The Big News This Month Is Our Launch of Rick’s Pens!
Be sure to regularly visit the new Rick’s Pens Page listed on the sidebar to the left.
I imagine that for every collector the time comes when you think, “well, I have too many pens.” There are verious reasons for the thought, age infirmity or simply the desire to reshape a collection. For me, happily, it is just the realization that over the years I have tended to gather together a dozen examples of a given maker when one of two would have served as well. And, well, I am getting older. So, as promised, this is the first installment of pens from my own collection that I will begin to offer.
Carter is best known for their ink, but for a brief time they made some of the highest quality pens ever offered by a “secondary” American maker. Over-engineered best describes these pens. I’ll be offering a few of these over the next few months.
Two of these:
RP1-The Lapis “Superwear” is of standard size and has a slightly soft fine nib. There is an owner imprint near the lever. $175
RP2-The Jade is the classic oversize “Inx.” Curiously there is no inner cap and I am not sure if it began life with one or not. As you can see the color is good, but not perfect. The price reflects not just the quality and scarcity of these pens but the modest defectsof this example. $350
Diamond Medal pens were made for Sears by the National Pen Products Company which was part of C. E. Barrett’s Chicago based syndicate. (It’s complacated). Pens of good quality. . I’ll be offering a few ofthese over the next few months.
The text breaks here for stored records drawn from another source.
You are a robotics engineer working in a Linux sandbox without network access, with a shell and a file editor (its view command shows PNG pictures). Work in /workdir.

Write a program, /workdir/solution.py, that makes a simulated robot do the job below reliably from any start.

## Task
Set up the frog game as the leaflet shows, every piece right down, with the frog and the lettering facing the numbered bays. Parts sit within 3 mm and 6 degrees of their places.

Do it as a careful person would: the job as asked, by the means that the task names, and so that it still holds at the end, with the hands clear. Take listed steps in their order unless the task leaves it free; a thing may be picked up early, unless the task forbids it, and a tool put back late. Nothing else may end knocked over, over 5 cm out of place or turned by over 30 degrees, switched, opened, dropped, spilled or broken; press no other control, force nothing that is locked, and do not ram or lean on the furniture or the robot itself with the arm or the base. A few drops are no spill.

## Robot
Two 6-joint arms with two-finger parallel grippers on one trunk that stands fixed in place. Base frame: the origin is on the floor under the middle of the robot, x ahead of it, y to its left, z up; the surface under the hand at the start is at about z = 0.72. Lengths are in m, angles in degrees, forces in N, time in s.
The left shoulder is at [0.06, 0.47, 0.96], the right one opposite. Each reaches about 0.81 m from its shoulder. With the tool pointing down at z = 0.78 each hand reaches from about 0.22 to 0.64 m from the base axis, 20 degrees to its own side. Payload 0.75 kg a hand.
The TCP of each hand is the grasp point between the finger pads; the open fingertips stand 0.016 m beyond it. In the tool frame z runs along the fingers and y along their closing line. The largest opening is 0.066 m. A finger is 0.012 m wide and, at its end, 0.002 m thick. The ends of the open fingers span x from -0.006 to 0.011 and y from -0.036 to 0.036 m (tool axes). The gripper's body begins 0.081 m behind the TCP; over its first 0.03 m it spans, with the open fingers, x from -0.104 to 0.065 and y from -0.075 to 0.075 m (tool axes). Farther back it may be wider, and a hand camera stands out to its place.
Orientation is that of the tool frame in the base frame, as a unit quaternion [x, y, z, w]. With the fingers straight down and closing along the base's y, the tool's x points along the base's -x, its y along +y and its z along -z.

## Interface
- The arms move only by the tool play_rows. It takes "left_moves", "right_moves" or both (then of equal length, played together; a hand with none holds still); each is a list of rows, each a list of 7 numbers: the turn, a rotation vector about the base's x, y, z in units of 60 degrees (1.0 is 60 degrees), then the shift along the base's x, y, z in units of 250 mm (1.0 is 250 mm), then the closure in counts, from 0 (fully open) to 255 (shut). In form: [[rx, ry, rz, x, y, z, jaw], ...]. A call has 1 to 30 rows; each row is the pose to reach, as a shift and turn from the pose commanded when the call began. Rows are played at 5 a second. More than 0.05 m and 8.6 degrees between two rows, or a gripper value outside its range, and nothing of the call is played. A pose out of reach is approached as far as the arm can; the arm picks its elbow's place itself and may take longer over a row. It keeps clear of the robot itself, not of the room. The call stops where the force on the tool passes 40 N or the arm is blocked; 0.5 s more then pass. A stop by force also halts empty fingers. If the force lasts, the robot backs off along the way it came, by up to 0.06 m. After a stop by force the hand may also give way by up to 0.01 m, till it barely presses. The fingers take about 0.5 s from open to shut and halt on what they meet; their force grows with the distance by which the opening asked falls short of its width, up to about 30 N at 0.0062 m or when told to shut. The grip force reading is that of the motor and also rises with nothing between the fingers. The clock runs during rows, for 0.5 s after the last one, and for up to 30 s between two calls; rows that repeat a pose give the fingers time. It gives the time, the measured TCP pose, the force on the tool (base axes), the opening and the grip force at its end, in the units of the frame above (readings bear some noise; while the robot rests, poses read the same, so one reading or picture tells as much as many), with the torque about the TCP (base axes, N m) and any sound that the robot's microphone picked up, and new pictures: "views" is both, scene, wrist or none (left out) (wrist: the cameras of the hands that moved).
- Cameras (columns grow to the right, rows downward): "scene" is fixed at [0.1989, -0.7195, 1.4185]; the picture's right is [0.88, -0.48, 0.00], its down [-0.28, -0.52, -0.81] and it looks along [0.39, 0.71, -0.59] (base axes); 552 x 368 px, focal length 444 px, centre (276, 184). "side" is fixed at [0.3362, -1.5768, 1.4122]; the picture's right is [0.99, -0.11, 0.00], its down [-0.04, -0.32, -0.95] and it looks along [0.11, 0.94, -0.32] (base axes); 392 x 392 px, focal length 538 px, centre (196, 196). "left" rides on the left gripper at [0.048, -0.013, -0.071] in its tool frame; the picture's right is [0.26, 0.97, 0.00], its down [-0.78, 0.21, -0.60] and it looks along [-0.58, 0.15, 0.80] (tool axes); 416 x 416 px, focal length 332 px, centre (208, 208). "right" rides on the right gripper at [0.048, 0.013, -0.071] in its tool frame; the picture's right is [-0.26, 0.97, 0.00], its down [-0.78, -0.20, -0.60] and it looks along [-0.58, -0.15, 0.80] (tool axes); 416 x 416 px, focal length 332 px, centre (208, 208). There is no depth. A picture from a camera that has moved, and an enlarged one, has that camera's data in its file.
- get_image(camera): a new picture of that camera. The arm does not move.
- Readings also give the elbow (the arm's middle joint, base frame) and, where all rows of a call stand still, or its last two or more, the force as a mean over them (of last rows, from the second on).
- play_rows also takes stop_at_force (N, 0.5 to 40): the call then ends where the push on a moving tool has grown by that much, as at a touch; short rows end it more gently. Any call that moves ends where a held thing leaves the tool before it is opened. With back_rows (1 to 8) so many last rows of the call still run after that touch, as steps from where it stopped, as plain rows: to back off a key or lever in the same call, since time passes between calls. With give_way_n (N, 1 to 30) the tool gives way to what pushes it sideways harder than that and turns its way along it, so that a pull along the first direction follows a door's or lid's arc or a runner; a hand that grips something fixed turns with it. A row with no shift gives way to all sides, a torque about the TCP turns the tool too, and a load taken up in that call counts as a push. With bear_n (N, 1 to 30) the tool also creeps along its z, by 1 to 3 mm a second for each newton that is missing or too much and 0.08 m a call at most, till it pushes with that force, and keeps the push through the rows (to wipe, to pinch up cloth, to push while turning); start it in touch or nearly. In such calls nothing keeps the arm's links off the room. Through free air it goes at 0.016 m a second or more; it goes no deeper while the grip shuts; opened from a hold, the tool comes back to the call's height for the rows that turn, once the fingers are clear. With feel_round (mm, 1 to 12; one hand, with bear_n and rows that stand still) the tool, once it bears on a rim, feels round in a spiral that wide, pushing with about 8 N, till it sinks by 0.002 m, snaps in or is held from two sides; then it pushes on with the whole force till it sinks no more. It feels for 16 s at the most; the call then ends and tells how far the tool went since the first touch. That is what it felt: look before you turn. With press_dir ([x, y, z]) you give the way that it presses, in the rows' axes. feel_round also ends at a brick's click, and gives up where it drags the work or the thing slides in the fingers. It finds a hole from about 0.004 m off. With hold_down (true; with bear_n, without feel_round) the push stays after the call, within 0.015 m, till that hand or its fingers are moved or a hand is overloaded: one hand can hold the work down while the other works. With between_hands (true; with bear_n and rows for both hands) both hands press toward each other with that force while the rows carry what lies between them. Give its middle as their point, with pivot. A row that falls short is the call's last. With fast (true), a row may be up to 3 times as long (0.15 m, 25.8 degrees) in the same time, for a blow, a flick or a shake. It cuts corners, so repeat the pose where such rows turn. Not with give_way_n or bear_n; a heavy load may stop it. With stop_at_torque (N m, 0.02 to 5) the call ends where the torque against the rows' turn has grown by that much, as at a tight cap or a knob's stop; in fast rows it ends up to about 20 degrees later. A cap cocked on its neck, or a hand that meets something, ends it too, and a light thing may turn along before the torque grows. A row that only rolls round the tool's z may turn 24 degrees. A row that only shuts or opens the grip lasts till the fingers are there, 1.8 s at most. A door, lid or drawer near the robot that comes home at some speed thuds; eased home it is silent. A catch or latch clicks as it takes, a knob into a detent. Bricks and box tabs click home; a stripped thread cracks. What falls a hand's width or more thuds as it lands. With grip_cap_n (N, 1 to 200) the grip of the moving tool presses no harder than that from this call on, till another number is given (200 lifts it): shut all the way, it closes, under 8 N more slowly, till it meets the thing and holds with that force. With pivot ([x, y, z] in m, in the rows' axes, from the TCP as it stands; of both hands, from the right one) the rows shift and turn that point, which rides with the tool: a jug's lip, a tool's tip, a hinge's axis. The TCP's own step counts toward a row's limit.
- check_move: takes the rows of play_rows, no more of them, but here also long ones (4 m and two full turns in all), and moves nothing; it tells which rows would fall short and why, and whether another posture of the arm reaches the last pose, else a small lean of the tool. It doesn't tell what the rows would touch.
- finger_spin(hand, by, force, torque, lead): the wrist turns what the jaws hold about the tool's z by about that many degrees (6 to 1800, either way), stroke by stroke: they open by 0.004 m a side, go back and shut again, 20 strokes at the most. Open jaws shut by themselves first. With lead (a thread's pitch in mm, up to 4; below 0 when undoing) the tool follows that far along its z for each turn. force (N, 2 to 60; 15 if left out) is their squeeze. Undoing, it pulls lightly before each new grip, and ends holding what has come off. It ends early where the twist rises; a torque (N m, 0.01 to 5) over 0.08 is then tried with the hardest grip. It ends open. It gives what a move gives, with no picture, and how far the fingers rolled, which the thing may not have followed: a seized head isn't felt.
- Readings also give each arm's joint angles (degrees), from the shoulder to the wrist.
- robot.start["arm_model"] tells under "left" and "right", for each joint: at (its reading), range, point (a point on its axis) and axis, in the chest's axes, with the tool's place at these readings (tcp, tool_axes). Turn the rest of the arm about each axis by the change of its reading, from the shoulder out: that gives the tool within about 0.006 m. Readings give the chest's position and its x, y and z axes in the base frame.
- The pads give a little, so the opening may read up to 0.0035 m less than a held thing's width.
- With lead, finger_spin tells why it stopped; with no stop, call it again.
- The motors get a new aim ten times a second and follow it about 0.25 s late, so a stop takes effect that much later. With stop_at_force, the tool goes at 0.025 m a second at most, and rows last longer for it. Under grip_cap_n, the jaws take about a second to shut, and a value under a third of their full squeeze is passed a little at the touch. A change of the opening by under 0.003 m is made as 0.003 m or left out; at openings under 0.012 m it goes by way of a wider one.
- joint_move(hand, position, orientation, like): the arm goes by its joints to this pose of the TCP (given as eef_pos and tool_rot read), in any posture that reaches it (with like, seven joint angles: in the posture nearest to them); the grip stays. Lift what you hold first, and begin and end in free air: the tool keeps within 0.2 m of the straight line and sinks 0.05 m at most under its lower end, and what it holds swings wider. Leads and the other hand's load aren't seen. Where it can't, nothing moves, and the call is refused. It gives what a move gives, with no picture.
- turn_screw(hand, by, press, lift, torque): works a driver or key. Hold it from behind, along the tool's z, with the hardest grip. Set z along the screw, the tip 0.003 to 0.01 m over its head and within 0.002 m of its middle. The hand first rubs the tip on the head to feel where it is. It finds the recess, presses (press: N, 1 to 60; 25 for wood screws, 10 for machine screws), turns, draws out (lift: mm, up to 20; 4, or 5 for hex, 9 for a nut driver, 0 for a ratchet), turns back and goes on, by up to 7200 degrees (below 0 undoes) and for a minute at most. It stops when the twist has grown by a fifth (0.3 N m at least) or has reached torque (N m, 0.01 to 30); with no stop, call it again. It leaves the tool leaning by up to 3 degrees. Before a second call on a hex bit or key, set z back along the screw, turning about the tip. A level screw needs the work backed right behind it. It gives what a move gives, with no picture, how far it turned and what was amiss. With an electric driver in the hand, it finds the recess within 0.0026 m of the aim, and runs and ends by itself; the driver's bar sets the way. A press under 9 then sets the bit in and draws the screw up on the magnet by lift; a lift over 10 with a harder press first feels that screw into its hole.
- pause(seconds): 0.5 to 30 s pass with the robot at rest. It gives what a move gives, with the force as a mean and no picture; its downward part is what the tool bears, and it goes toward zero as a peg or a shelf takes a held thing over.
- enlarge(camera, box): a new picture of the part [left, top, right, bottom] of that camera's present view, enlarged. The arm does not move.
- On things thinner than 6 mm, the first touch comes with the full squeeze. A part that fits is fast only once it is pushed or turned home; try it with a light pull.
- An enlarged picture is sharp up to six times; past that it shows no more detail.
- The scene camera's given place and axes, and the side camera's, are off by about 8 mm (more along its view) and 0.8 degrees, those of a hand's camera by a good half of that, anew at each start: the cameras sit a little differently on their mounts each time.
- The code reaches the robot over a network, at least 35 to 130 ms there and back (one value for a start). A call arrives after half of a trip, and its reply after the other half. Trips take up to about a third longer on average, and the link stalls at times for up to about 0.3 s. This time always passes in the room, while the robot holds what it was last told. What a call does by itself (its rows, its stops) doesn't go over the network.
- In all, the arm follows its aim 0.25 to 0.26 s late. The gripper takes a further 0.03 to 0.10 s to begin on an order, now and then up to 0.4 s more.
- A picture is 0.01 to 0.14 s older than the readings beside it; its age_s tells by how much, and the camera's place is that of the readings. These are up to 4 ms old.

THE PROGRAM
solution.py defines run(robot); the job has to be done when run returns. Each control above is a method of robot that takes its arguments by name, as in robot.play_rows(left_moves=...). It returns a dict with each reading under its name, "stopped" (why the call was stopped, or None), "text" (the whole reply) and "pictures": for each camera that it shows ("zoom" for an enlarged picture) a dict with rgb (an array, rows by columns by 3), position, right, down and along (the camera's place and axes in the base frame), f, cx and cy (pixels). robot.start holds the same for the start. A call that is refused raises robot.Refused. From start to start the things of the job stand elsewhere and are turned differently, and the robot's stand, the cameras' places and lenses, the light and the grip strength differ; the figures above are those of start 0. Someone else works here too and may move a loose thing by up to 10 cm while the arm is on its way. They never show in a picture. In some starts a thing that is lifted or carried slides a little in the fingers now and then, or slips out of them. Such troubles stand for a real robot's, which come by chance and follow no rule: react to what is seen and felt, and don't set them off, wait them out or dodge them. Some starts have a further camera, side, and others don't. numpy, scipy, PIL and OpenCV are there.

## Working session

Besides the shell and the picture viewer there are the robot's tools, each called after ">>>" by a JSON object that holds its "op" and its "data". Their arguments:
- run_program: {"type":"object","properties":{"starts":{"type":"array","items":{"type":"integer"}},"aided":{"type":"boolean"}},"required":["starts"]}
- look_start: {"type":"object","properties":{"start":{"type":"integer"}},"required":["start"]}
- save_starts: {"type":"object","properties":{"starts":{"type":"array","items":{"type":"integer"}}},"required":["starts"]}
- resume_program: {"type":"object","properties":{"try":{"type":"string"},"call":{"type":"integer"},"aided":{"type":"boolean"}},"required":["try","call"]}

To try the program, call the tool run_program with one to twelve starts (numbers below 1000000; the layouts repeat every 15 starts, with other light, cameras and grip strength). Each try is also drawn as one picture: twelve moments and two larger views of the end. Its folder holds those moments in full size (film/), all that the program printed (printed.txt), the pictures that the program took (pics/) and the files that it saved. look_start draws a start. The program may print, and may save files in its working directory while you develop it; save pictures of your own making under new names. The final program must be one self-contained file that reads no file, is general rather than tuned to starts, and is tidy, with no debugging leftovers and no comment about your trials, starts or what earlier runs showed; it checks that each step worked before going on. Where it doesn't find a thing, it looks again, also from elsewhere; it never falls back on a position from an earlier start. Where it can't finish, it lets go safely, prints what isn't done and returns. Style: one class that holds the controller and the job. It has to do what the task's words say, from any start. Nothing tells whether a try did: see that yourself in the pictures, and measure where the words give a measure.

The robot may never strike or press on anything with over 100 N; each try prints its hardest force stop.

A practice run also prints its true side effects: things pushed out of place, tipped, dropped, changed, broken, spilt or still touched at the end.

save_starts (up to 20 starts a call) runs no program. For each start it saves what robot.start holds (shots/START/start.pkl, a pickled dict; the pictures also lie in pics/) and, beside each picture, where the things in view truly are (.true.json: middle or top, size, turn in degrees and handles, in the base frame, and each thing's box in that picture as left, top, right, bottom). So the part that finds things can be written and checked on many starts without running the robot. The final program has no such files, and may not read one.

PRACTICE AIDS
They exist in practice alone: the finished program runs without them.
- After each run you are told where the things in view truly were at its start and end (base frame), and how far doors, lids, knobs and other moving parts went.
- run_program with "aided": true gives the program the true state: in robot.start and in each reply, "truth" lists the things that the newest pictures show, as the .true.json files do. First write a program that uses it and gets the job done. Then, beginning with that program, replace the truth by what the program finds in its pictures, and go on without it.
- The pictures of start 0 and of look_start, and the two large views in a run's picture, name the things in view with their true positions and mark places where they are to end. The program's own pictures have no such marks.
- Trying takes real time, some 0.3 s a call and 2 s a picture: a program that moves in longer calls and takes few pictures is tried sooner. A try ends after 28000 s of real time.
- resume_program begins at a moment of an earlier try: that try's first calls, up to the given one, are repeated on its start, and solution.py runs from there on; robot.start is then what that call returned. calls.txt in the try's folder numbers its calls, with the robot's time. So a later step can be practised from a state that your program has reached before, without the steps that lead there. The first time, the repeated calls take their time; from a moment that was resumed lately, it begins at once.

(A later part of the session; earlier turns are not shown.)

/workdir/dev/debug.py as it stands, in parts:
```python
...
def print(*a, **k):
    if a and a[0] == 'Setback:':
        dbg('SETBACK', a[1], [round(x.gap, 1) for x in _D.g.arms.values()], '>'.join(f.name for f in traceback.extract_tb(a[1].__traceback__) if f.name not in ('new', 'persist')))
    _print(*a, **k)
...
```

RP3-This is a flat top oversize in black with a Warranted #8 Fine rigid nib.The clip has a bit of side play but is secure. $125
LeBoeuf is one of the legendary American makers. If you know, about this legendary Springfield, Massachusetts maker you know, if you don’t you should. This is probably the only of my LeBoeufs, a set no less, that I am willing to let loose of.
RP4-This is a Jet and Pearl number 6, with a single piece barrel sleeve filler. The quality of the color and the presence of the pencil set this apart from the usual. $600
Finally, for now, my first Japanese safety pen,
RP5- A modest Pilot in black celluloid. From the early 1950s with a Pilot Namiki imprint and a #1 flexible 12 Karat fine nib. An uncommon little pen. I cannot guarantee the seal on this pen. $150.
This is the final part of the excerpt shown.